The Star Opinion

The collapse of sequence: Why South Africa's governance is in jeopardy

OPINION

Nyaniso Qwesha|Published

Suspended Tshwane CFO, Gareth Mnisi, has denied influencing tenders in the city for preferred bidders.

Image: Kamogelo Moichela / IOL News

If the Madlanga Commission has revealed anything, it is not simply that South Africa struggles with corruption. That diagnosis is too easy. Corruption is a symptom.

The deeper problem is that the state is losing its grip on something much more basic. That thing is a sequence. And when the sequence collapses, governance does not bend. It gives way. At the centre of (Gareth) Mnisi's testimony sits a question so basic that it should never need to be asked inside a functioning system.

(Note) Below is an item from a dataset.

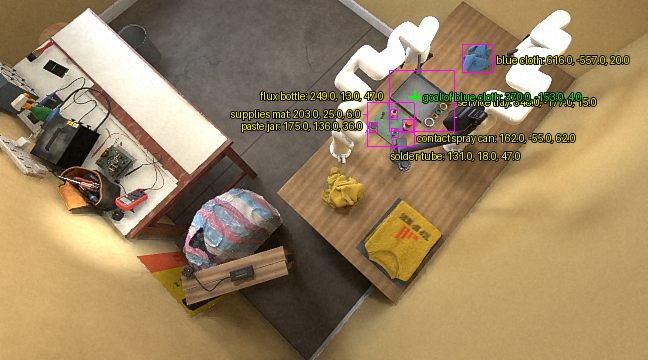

What comes first? A quotation, a purchase order, or an invoice? That sounds trivial. It is not. It is a test of whether a system is governing itself or merely documenting what has already happened. In public procurement, sequence is not administration. It is authority. A need is identified. A quotation establishes price. A purchase order commits the state.

Delivery follows. Only then does an invoice request payment for what has already been agreed and supplied. That order is not conventional. It is a constraint. It is how systems slow decisions just enough for accountability to act.

Reverse it, and you are not bending rules. You are removing the very point where rules can intervene. What emerges from Mnisi's account is not strain but reversal. Invoices appear without origin.

Purchase orders follow transactions. Documentation trails reality, assembling itself after decisions are made. This is not an administrative disorder. It is governance failure in its purest form. Take a simple case. A supplier submits an invoice for R5 million. No quotation exists. A purchase order is created days later to regularise payment.

On paper, the file is complete. But the price was never tested. Competition never occurred. Authorisation never preceded commitment. The system did not approve the transaction. It reconstructed it.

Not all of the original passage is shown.